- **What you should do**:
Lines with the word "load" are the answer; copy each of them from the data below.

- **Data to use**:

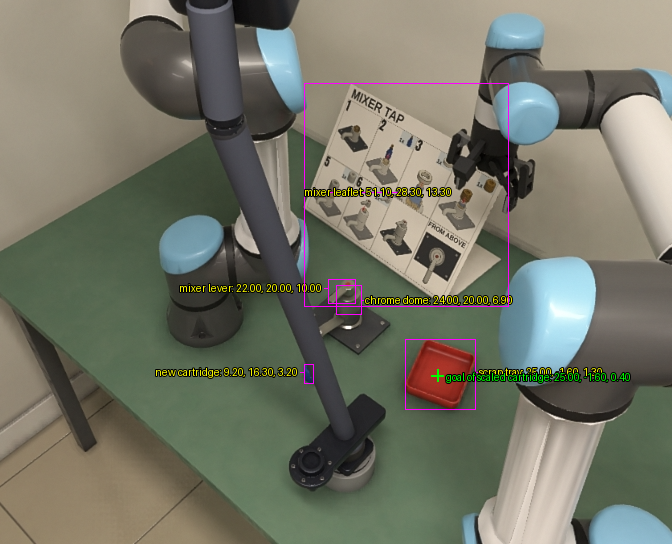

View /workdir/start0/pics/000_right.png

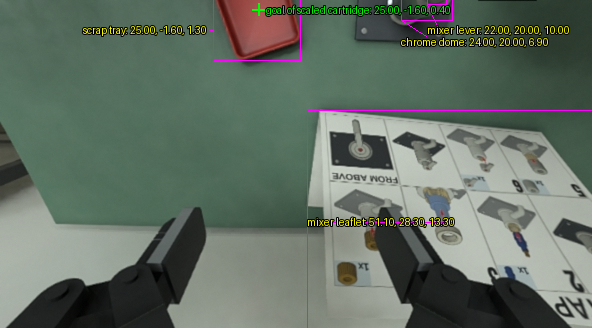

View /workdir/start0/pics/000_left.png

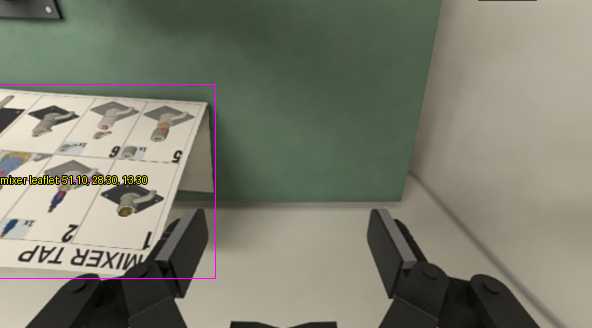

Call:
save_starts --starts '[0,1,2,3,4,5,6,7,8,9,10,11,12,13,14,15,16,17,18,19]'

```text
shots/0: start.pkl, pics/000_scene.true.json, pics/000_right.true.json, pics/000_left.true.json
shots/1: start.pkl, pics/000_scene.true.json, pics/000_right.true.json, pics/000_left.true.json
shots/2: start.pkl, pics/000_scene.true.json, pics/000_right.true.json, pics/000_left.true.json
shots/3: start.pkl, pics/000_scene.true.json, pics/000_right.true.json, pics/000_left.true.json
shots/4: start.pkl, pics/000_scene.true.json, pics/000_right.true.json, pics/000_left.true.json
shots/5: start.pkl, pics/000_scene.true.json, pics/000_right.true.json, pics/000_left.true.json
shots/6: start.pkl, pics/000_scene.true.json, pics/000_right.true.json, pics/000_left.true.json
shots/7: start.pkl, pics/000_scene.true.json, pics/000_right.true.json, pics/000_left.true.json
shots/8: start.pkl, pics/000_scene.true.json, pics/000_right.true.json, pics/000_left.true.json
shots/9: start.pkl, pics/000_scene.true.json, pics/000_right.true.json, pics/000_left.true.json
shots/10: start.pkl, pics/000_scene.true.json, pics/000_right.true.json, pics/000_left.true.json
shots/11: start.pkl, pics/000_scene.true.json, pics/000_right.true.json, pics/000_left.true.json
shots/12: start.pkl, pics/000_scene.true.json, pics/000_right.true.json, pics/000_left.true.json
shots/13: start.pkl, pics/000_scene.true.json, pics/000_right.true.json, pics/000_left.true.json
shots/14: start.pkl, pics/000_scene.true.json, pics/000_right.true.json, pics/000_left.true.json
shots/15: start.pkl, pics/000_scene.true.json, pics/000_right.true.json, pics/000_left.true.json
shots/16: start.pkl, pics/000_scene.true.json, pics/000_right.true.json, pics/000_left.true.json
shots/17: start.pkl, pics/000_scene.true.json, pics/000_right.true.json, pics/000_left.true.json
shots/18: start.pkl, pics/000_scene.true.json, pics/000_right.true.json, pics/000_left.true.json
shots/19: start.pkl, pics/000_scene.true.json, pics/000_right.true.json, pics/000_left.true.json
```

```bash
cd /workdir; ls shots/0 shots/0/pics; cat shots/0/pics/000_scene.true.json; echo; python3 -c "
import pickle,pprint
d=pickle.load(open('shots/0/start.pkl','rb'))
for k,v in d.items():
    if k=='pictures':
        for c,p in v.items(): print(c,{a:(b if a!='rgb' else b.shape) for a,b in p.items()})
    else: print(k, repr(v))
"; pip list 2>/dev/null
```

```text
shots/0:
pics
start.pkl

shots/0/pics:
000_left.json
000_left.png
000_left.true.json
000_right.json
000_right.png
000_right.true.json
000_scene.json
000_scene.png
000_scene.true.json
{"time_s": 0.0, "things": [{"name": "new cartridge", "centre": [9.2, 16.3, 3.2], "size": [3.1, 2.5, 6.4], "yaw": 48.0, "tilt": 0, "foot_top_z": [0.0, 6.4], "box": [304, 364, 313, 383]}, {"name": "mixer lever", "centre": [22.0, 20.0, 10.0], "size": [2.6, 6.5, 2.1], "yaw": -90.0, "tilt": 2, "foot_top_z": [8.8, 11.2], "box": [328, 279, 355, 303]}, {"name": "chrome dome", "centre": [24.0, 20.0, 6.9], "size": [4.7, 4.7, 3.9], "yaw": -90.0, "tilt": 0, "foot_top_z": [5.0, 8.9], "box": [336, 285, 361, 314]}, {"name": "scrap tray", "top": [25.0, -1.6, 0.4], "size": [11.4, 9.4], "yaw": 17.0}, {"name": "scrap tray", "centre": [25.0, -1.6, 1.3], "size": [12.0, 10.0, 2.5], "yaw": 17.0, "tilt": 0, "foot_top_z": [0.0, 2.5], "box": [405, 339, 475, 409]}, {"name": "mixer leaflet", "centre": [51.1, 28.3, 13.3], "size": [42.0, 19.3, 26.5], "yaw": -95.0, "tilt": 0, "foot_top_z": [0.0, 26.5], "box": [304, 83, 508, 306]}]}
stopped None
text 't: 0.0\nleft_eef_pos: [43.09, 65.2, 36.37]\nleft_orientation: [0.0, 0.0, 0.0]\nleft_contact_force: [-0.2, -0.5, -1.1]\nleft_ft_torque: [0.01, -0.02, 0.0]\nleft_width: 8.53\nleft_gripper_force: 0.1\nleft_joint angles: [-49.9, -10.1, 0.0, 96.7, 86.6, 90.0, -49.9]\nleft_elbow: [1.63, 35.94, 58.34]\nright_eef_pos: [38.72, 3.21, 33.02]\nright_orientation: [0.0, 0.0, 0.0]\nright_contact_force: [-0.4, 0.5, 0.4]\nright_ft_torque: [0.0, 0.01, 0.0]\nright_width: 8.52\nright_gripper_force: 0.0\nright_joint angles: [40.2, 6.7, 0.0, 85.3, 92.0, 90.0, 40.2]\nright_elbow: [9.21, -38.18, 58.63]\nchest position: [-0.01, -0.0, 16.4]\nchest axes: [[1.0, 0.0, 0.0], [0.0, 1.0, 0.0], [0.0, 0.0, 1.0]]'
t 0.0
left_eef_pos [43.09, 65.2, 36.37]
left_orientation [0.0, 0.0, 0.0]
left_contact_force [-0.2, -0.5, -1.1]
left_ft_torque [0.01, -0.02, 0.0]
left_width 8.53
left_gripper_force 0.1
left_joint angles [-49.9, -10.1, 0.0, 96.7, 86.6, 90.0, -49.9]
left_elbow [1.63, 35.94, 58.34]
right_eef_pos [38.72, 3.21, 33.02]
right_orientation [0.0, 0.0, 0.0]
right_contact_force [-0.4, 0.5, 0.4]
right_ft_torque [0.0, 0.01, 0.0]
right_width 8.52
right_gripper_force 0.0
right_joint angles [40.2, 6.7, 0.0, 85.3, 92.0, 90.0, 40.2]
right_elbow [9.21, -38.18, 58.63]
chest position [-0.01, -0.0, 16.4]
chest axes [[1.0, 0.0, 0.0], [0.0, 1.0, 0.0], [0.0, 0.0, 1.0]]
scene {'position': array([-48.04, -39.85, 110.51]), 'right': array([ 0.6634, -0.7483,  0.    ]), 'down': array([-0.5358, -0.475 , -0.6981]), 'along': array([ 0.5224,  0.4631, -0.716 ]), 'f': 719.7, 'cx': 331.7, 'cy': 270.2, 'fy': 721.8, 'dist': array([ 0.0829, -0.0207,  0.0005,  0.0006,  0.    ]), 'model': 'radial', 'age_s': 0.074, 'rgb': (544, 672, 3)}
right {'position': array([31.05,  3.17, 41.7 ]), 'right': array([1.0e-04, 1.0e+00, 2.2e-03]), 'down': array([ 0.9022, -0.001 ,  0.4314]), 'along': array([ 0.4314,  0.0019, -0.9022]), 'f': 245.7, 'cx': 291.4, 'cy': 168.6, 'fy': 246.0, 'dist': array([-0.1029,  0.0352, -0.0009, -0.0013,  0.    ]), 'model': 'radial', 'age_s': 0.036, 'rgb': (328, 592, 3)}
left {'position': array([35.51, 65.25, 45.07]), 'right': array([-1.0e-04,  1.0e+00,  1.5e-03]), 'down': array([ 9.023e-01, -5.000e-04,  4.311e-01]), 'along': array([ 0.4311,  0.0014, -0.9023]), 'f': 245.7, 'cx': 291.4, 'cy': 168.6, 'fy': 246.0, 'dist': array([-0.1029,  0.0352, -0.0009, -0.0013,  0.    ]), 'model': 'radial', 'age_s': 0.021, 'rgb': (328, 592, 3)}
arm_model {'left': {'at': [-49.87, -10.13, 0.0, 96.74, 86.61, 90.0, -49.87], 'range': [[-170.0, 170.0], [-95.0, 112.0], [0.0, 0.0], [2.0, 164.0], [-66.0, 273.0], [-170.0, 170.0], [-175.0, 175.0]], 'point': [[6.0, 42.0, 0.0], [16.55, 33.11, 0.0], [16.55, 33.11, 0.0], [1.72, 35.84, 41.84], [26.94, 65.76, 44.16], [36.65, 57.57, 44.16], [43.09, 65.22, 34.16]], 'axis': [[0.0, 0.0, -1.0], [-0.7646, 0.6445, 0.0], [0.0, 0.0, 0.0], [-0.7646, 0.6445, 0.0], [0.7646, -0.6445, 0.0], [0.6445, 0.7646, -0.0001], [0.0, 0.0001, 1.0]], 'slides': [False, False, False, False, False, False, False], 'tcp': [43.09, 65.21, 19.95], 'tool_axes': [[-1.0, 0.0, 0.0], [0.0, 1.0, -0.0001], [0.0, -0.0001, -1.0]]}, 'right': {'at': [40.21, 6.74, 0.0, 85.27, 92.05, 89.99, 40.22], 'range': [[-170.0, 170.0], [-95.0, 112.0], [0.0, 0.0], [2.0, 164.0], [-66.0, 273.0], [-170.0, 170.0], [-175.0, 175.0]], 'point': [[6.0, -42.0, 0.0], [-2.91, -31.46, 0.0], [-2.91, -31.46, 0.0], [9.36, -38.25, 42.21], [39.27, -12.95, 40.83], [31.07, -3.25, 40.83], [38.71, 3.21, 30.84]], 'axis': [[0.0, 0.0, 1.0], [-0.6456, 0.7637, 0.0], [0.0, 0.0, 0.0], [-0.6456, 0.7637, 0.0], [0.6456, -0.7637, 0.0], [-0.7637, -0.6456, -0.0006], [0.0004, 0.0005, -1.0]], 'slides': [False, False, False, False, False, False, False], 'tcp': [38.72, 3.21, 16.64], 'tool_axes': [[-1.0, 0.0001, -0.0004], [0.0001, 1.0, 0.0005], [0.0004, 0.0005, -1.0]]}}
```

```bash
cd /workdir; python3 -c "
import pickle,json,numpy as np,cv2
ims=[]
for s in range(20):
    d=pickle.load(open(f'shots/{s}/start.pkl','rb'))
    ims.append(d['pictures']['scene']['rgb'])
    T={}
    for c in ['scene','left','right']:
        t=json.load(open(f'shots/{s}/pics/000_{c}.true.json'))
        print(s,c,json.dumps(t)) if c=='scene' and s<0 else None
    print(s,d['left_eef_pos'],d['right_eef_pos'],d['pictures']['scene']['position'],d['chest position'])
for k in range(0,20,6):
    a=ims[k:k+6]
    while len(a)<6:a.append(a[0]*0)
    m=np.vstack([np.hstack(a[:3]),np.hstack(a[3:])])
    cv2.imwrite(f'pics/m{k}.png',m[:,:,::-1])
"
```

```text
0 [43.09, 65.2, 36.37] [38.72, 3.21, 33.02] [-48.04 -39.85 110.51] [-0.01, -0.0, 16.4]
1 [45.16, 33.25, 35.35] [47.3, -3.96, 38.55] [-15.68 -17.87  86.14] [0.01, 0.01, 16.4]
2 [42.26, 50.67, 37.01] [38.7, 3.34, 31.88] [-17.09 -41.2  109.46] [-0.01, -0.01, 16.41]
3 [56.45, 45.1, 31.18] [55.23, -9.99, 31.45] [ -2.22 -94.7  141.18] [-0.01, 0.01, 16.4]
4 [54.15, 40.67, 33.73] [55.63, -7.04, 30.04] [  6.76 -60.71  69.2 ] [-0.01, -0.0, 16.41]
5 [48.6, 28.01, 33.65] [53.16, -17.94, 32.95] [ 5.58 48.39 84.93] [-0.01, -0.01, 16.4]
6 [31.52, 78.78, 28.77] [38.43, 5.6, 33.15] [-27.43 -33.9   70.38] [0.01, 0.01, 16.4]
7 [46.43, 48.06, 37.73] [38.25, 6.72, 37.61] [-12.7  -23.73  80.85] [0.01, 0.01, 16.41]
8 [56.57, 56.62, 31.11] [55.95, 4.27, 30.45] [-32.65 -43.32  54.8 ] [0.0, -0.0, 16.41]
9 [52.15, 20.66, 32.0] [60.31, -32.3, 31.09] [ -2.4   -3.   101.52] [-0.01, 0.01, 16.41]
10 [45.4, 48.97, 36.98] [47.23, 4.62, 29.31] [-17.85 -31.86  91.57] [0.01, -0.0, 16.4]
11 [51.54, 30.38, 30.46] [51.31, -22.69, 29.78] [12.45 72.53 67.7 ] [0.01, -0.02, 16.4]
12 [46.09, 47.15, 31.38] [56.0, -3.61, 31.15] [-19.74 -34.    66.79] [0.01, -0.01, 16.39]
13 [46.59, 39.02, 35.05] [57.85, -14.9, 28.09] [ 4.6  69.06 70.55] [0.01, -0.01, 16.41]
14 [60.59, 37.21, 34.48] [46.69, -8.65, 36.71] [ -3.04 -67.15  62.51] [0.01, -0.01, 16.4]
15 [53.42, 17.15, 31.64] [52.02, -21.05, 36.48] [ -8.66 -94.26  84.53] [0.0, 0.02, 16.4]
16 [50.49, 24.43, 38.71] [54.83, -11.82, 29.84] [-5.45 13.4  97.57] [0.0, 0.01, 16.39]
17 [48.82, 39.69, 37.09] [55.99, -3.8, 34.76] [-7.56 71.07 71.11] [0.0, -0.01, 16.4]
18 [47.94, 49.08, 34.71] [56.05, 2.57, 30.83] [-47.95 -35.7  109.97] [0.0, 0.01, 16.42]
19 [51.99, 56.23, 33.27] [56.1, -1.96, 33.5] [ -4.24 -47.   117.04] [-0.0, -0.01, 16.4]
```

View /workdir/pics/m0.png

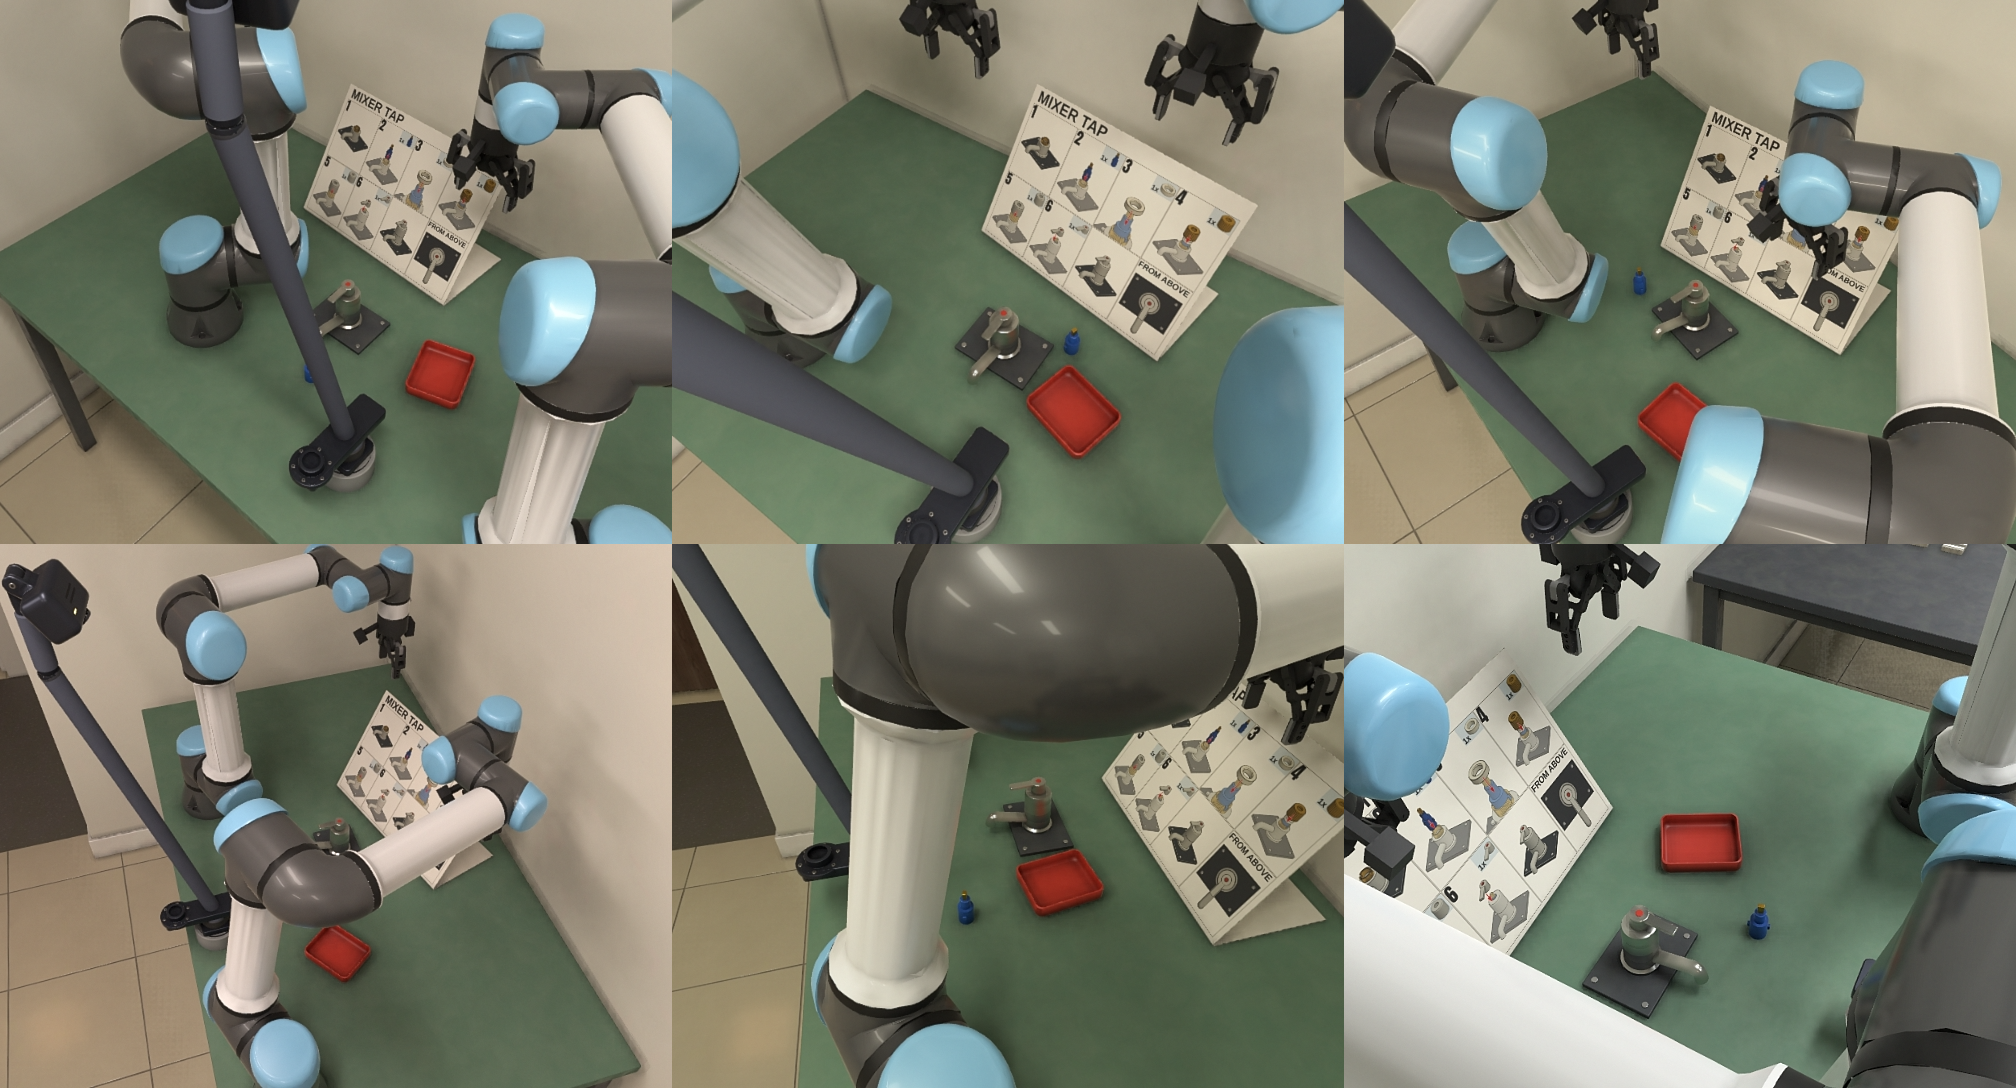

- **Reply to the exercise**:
d=pickle.load(open('shots/0/start.pkl','rb'))
    d=pickle.load(open(f'shots/{s}/start.pkl','rb'))
        t=json.load(open(f'shots/{s}/pics/000_{c}.true.json'))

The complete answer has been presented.